I feel like the community therapist

I am not cocky at all but one thing I do pride myself with is giving really good advice and being there for people! That’s kind of just who I am. I’ve been through ALOT and I’m really good at reading people and situations and knowing what’s going on from an outsiders POV. That’s just something in really really good with and it’s never failed me once my opinion! So when I have “ friends “ everyone always is telling me their issues and me being me in there for you, whenever. But it’s like anytime I want to talk about my issues going on with someone i NEVER get anything back. My close friend from now 6 years I’ve re evaluated our friend ship and the only time she really messaged me is when she needs to vent. Looking back that’s how it mostly is! Or if she wanted me to go out with her or do this for her.

Sometimes I over look it because that’s my close friend and ID love to help her with whatever but other then that she doesn’t reach out and if I do it’s so bland. And it makes me so sad.

My other girl friend is the same way, only times she talks to me is to vent and get advice, when I’ve tried reaching out for advice she is so short or doesn’t seem interested or barely says anything. Same with this other girl same exact way. So I just quit having “ girl friends “ for this reason. Which is why I don’t have any.

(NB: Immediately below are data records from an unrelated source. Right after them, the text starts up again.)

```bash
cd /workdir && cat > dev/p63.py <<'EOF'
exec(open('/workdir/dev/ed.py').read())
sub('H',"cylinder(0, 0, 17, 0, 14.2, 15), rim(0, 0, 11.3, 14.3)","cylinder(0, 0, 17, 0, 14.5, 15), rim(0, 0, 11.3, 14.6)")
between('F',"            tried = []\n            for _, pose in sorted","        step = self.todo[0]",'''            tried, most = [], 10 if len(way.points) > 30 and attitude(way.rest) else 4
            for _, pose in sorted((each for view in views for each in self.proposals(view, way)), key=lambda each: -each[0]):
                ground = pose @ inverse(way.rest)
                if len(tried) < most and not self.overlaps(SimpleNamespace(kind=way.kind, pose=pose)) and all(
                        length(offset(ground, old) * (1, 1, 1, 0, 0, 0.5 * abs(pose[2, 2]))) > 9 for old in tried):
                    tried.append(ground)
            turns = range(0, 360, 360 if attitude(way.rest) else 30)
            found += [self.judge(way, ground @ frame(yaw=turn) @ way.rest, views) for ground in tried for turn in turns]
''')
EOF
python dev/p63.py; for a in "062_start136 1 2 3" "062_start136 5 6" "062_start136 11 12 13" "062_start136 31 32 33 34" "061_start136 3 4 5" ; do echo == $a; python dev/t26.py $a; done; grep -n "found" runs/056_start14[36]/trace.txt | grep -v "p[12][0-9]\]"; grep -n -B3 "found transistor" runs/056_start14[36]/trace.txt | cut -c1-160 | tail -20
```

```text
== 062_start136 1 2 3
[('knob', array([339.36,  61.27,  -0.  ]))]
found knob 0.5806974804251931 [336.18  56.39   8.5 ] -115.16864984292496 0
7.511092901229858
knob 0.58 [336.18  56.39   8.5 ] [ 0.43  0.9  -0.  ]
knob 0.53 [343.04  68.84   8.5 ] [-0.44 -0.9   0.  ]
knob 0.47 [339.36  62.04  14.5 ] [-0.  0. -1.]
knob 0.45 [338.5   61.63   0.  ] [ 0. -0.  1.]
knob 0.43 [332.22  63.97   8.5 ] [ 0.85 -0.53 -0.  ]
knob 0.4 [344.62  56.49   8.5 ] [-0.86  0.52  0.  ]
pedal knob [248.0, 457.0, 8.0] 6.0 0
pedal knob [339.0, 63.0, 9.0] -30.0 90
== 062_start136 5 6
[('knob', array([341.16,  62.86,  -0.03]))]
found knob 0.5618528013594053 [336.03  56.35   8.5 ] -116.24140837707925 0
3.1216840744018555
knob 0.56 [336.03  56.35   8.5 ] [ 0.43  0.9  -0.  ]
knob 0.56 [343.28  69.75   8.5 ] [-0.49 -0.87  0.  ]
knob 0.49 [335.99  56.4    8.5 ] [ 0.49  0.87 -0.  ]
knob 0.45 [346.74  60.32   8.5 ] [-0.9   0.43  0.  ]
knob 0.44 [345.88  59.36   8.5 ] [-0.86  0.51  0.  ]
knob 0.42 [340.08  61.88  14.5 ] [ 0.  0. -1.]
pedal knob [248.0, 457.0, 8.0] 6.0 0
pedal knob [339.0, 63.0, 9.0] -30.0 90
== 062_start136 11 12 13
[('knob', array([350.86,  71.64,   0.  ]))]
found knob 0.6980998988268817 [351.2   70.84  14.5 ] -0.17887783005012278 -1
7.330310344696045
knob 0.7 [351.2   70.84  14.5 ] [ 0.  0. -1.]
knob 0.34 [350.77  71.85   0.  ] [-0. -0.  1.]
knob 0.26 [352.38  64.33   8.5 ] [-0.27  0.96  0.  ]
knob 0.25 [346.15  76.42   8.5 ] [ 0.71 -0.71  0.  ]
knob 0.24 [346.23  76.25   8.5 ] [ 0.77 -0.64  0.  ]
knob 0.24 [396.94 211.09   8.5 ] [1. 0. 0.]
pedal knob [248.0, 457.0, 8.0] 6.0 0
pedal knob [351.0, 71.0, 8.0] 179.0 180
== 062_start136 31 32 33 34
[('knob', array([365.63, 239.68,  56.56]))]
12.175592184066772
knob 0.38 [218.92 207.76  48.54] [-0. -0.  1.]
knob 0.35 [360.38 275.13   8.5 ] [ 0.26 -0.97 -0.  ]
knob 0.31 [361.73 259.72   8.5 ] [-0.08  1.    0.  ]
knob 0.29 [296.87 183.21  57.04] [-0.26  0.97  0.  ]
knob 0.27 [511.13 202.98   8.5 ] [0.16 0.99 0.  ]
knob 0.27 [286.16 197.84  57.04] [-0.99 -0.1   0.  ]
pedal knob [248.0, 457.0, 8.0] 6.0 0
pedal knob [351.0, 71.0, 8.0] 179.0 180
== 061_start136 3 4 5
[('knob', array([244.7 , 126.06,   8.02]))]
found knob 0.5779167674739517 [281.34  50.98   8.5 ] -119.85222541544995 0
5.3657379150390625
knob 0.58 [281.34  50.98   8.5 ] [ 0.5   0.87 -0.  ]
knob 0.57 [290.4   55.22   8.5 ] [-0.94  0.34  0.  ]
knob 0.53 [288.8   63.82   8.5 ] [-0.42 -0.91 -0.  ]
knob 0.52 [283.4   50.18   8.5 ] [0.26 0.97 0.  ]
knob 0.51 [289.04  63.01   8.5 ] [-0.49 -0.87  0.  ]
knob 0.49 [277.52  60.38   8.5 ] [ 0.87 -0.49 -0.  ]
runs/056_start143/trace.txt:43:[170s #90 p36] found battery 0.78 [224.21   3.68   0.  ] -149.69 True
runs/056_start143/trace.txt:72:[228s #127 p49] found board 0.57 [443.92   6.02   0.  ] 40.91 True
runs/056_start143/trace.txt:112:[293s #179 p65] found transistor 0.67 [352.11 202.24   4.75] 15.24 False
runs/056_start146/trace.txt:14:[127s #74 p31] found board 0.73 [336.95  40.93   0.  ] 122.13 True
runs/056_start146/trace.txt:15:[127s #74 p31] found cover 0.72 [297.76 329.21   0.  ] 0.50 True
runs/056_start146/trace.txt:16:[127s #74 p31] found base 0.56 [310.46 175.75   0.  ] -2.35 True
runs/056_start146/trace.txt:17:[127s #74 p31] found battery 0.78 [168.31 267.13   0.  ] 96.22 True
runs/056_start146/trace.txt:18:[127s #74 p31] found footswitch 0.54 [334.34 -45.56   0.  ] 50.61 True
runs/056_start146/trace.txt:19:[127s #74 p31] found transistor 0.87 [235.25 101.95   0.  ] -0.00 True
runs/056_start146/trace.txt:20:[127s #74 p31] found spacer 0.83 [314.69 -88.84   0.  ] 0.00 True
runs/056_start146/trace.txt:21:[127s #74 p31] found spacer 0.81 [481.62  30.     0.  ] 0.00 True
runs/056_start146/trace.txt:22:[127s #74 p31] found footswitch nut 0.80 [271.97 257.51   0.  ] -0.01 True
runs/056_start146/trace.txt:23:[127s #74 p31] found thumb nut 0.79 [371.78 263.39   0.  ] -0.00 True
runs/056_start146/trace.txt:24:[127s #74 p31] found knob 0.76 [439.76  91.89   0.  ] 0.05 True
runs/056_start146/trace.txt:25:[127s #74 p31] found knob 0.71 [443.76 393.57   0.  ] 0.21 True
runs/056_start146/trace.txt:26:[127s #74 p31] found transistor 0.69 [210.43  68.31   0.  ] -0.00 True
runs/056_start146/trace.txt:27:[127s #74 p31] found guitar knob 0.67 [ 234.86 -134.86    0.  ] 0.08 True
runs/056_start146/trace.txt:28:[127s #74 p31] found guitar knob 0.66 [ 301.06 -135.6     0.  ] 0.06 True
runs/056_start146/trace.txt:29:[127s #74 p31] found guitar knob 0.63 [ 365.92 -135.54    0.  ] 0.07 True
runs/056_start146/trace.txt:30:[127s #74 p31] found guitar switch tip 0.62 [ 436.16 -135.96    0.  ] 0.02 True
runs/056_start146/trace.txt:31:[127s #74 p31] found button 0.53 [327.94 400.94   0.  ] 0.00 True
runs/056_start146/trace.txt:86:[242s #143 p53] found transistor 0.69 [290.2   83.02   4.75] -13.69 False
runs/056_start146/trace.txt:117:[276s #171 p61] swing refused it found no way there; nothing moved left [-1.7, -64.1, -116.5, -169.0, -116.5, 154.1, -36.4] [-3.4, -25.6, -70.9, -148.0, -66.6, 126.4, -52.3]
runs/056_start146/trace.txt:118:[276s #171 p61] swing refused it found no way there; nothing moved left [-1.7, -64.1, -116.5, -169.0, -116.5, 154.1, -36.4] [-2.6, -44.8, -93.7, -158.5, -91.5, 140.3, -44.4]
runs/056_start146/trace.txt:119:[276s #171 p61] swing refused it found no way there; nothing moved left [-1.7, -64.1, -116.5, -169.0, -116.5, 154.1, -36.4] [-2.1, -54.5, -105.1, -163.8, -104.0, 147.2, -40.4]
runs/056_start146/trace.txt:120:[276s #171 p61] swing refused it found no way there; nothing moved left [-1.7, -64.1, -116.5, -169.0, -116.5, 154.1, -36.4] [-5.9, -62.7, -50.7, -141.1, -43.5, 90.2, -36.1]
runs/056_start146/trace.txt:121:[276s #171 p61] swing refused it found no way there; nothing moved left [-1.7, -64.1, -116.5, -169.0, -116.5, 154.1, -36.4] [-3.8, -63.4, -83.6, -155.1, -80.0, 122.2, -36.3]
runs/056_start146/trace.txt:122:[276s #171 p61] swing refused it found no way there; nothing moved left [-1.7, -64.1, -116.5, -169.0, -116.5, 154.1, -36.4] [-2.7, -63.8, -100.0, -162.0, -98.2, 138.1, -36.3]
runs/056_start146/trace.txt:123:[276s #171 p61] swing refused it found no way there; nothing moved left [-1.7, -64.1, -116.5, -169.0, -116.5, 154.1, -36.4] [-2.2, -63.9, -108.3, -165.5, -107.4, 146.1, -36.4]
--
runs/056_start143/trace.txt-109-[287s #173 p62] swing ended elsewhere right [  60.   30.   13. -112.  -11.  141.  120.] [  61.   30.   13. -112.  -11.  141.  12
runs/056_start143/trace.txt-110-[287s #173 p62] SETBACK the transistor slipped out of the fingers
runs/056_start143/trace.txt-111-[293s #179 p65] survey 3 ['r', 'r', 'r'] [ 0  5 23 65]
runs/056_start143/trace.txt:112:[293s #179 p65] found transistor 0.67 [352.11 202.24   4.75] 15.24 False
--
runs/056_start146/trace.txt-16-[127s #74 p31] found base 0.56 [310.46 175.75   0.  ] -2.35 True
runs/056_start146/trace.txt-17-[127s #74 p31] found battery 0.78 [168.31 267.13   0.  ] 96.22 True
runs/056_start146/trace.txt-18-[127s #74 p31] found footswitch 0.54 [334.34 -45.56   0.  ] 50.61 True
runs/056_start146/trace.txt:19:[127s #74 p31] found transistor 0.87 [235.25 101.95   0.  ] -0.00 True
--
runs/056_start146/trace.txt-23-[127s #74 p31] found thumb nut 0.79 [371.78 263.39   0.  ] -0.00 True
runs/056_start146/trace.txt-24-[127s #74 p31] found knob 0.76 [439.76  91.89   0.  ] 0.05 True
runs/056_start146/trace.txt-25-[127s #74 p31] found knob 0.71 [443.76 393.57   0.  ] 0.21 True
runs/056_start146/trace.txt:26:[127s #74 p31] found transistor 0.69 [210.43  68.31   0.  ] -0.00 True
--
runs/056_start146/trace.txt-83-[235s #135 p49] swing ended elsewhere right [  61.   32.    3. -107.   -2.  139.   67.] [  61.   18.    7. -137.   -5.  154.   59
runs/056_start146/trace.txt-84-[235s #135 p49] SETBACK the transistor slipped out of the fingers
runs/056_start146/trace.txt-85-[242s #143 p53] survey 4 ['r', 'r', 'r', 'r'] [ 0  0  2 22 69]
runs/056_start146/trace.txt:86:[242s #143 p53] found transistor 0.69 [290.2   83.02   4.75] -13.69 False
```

What really opened my eyes and had me re evaluating everyone in my life as friends was I had this co worked last year that I’ve kept on socials etc. I loved working with her but it was all about work and venting work. She doesn’t reach out to me at all since she quit our job. She recently did when her bf broke up with her, so me being the caring person I am I was there in a heart beat. I went to her house at 6pm, not expecting to be there long it turned into her venting for 8 HOURS!!!!!! I went home around 3am. Keep in mind I didn’t have my kids that weekend they were at grandmas and I really cherish my time to myself so me doing that ID expect at least message from her to keep in touch? Nope it’s been now 4 weeks and she hasn’t once tried reaching out. Matter in fact I reached out and said “ hope your doing well!” All she said was “ thanks “ lol. Like girl? 😭

I could go on and on with the same situations and anytime I ever need that person for advice or to vent to everyone isn’t there for me, but always need me for it. And I can’t do it anymore. I want a friendship where it’s 50/50. Your there for me I’m there for you. At this point I feel like the community therapist and I’m tired of it. Is this normal with friendships?! I give so much to people. I think it’s my downfall?! I’m getting older. I got 3 kids a stay at home mom I got a lot on my plate. I just want ONE friend to treat me like I’m something then an ear for them to talk about their issues. Anyone else feel this way?